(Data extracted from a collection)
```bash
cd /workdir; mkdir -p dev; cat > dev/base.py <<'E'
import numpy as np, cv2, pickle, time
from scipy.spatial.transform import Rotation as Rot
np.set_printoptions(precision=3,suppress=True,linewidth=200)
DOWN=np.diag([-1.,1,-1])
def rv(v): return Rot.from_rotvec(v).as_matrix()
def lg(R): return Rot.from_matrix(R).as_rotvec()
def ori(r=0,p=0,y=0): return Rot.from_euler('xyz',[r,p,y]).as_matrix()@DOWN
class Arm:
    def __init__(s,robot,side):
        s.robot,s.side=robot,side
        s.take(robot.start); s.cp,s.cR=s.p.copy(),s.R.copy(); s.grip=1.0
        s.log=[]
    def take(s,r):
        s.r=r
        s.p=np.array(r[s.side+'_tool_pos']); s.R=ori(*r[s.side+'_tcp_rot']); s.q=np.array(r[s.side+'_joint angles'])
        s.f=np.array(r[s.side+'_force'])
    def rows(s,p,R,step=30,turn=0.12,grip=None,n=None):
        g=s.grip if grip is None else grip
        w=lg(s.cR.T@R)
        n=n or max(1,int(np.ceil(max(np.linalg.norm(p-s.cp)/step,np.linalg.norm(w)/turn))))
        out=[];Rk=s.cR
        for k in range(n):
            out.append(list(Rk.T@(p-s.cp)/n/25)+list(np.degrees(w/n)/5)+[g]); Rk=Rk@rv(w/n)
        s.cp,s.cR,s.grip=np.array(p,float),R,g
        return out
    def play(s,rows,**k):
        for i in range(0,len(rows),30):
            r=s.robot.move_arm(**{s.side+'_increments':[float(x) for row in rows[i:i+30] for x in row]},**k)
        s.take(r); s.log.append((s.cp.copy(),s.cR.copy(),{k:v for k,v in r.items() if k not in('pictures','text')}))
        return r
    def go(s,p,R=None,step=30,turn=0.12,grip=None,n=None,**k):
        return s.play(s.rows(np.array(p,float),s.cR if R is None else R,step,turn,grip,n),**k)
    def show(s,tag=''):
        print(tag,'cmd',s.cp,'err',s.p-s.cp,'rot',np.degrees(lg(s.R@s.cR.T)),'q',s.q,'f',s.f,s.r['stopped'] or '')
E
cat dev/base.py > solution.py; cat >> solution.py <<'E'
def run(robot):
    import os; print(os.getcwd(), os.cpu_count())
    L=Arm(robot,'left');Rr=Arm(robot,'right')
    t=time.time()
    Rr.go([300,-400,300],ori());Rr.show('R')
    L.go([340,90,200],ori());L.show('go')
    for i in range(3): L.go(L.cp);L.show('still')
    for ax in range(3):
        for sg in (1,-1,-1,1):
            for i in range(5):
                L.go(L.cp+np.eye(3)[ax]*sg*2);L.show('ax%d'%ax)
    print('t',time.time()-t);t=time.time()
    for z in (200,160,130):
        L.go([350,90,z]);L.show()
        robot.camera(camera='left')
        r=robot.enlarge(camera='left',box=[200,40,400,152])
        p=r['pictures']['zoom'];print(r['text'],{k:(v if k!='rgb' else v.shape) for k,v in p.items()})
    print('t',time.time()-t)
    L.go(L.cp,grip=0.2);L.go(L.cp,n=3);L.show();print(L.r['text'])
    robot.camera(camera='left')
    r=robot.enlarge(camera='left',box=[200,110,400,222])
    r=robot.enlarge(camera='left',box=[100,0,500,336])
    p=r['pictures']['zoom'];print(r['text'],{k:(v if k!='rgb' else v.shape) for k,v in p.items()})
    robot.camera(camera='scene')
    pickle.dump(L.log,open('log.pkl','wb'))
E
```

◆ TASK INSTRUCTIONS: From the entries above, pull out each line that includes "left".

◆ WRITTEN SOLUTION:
    L=Arm(robot,'left');Rr=Arm(robot,'right')
        robot.camera(camera='left')
        r=robot.enlarge(camera='left',box=[200,40,400,152])
    robot.camera(camera='left')
    r=robot.enlarge(camera='left',box=[200,110,400,222])
    r=robot.enlarge(camera='left',box=[100,0,500,336])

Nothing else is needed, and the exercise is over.